Now there is the added fear that liquor stores may be forced to close, just like enclosed malls, bars, bowling alleys and restaurants.

"It’s been crazy since last Thursday. It’s just big crowds," said Zach Kindron at Butler's Wine & Spirits in the Town of Tonawanda. Kindron added: "Especially in the initial craze, everyone who is staying home might be looking for something to do. But I think people are just scared about how long they might be stuck at home and are overbuying a lot of things."

More people are hitting stores and buying wine and liquor in large quantities – cases of wine and multiple bottles of alcohol per person.

Out-of-stocks from suppliers are common in the liquor industry, stores said, but some products are getting low or have sold out.

That has been the case for Everclear, the 190-proof grain alcohol people are using to make hand sanitizer in the face of sanitizer shortages, despite guidance from experts that doing so is not a good idea.

Other popular sellers include mainstream wines such as Apothic Red and 19 Crimes, as well as midrange spirits, such as Seagram's whiskey and Smirnoff vodka.

"It really got crazy when they announced they were closing all the bars and restaurants," said Laura Gunnells at Cheap Chollies in Springville, referring to the state's mandate that those establishments close except for takeout and delivery beginning Monday night.

New rules were announced Tuesday, however, that those establishments can sell whatever items their liquor licenses allow as long as they're sold with food. The beverages must be in packaging that meets open-container laws. There has been no indication that liquor stores will be forced to close.

Staffing has been a challenge over the past week, leaving stores shorthanded to handle the unanticipated rush.

Many stores have shortened their hours. Cheap Chollies is now open just nine hours per day, which allows it to stay staffed while letting most employees keep an eight-hour workday.

While some businesses have started to offer curbside pickup and local delivery since the coronavirus pandemic began, that is more difficult for liquor stores, which have to deal with things such as state liquor laws and checking identification to make sure buyers are of legal age.
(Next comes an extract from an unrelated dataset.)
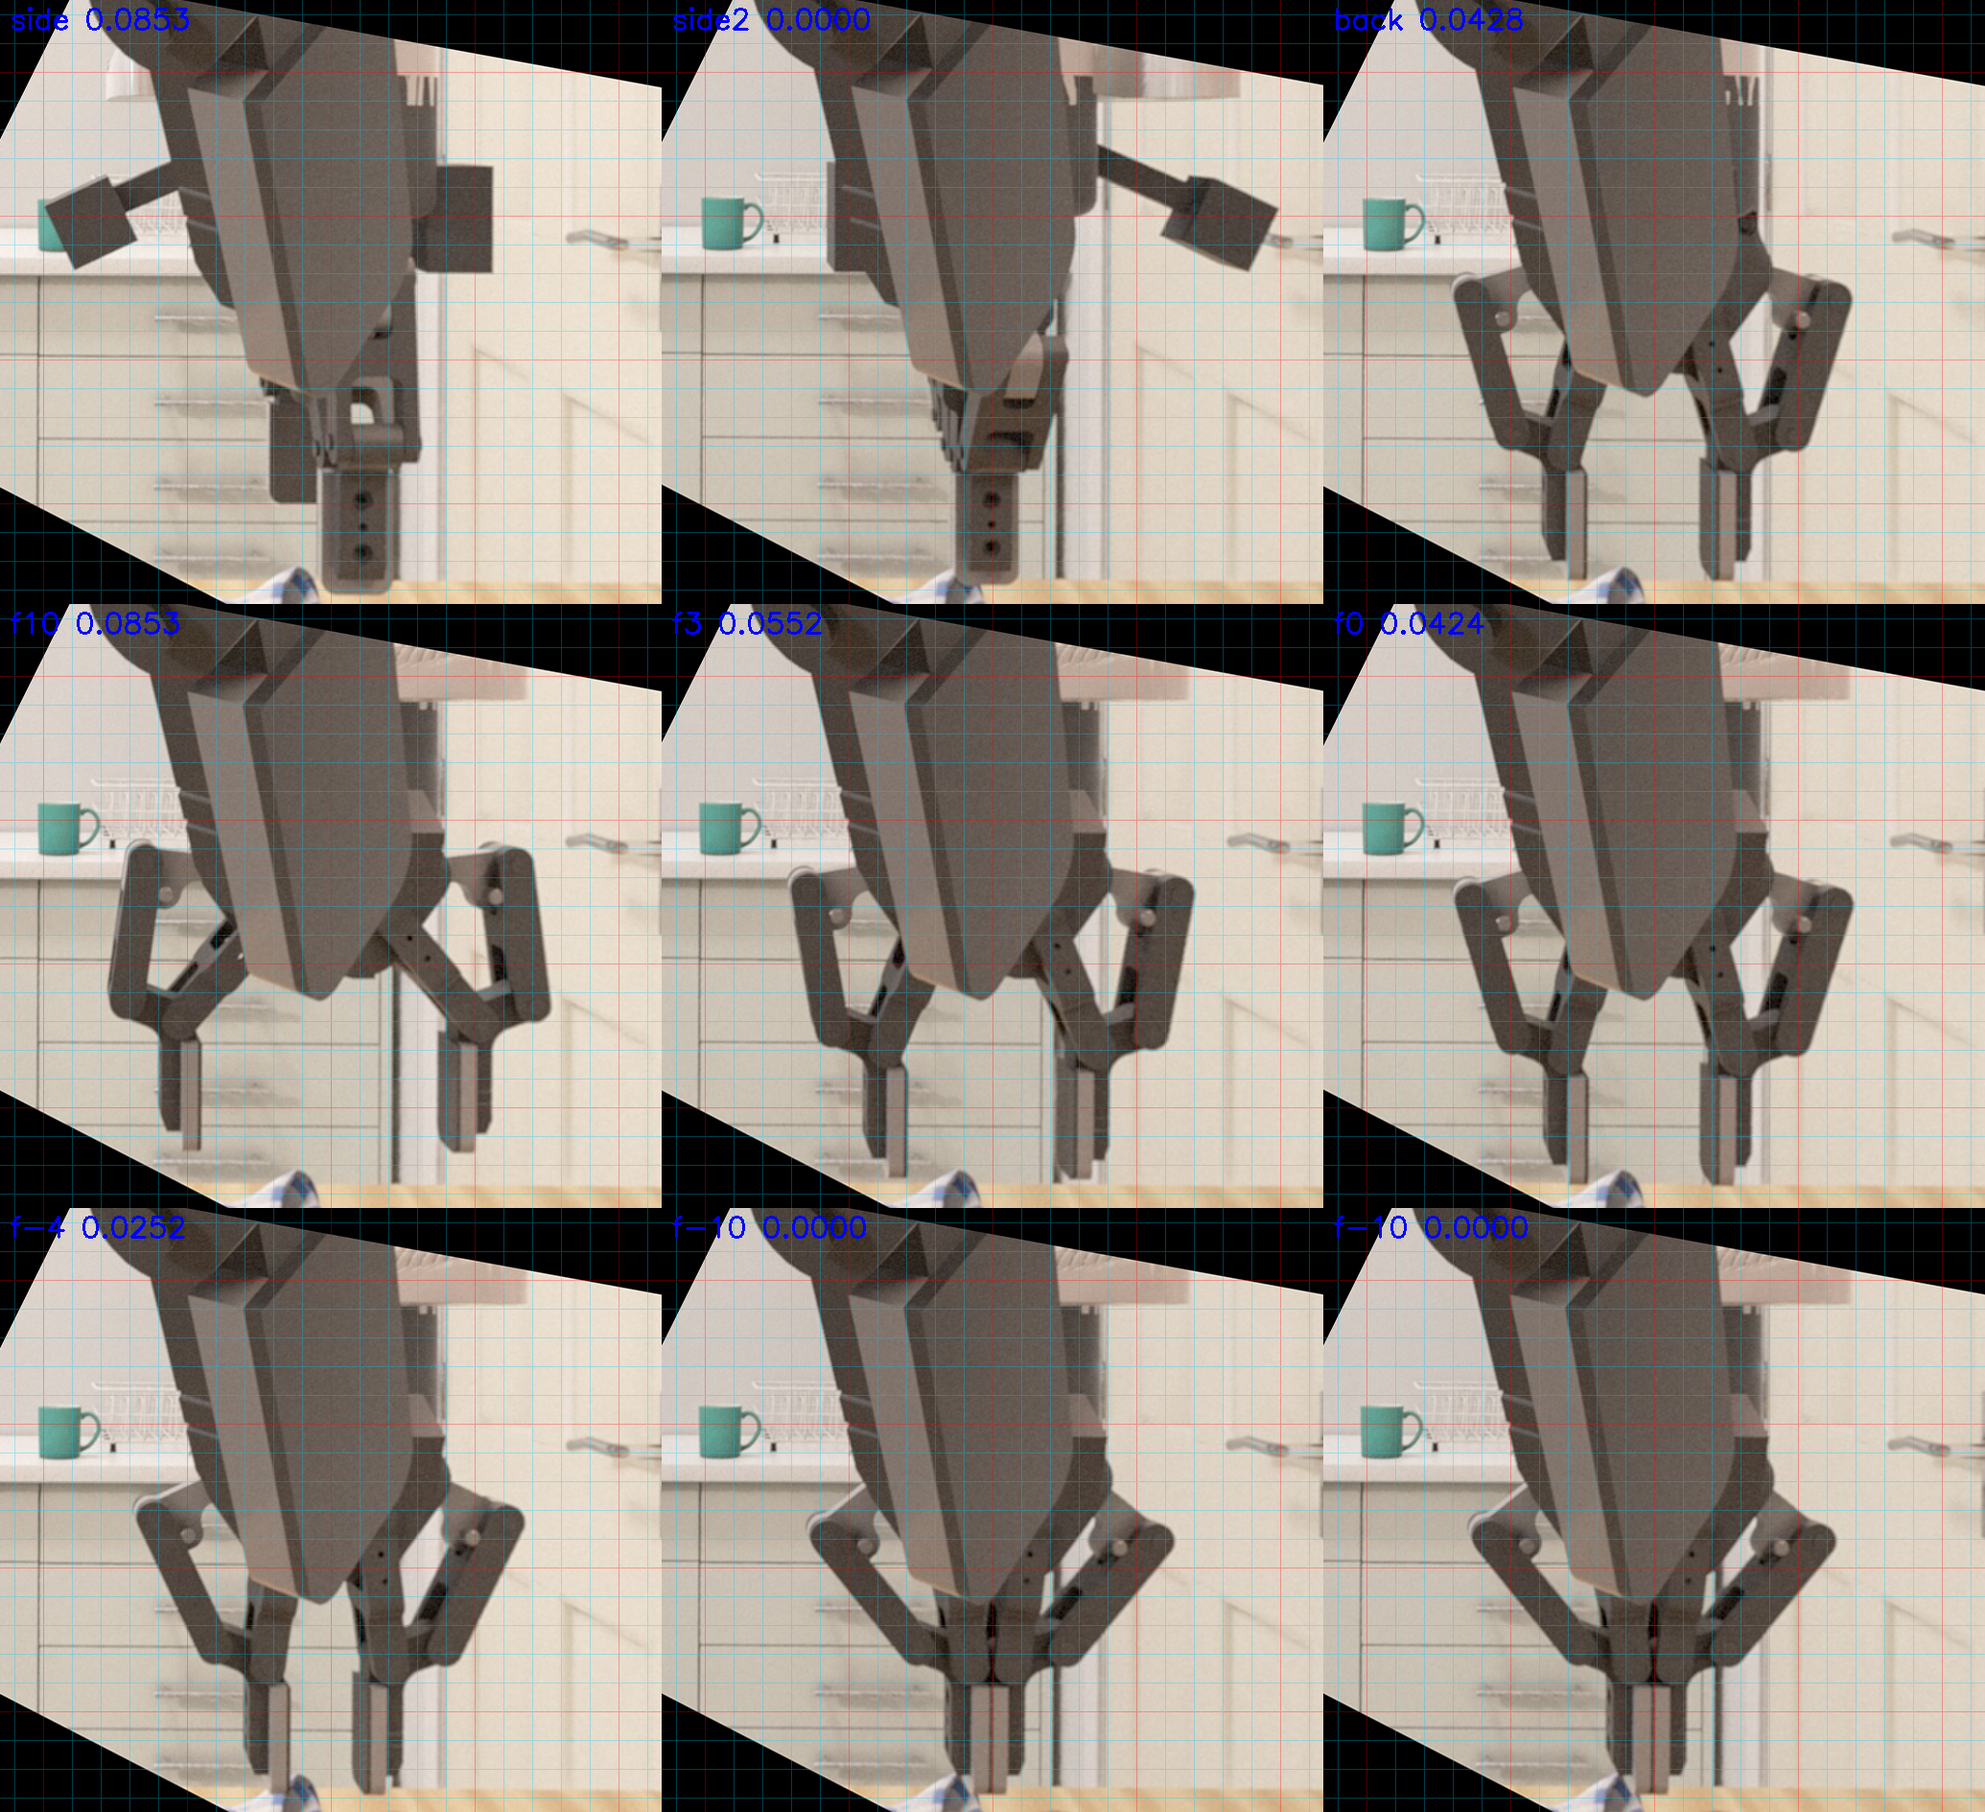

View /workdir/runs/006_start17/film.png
Cheap Chollies verifies age by scanning driver's licenses on a machine in the store.

Premier Wine, Liquor & Spirits offered delivery and in-store pickup before the Covid-19 pandemic hit, but those services have become much more popular in the past week, according to Jon Notarius, manager at the Amherst store. Sales via that method have increased up to 400% he said.

By Wednesday morning, liquor stores reported sales had begun to slow.

"I think people are getting the message of how serious it is. If they don’t have to go out, they're not going to," Notarius said. "Eventually, there's only so much people can buy, even at grocery stores, before they run out of room to store it and money to buy things."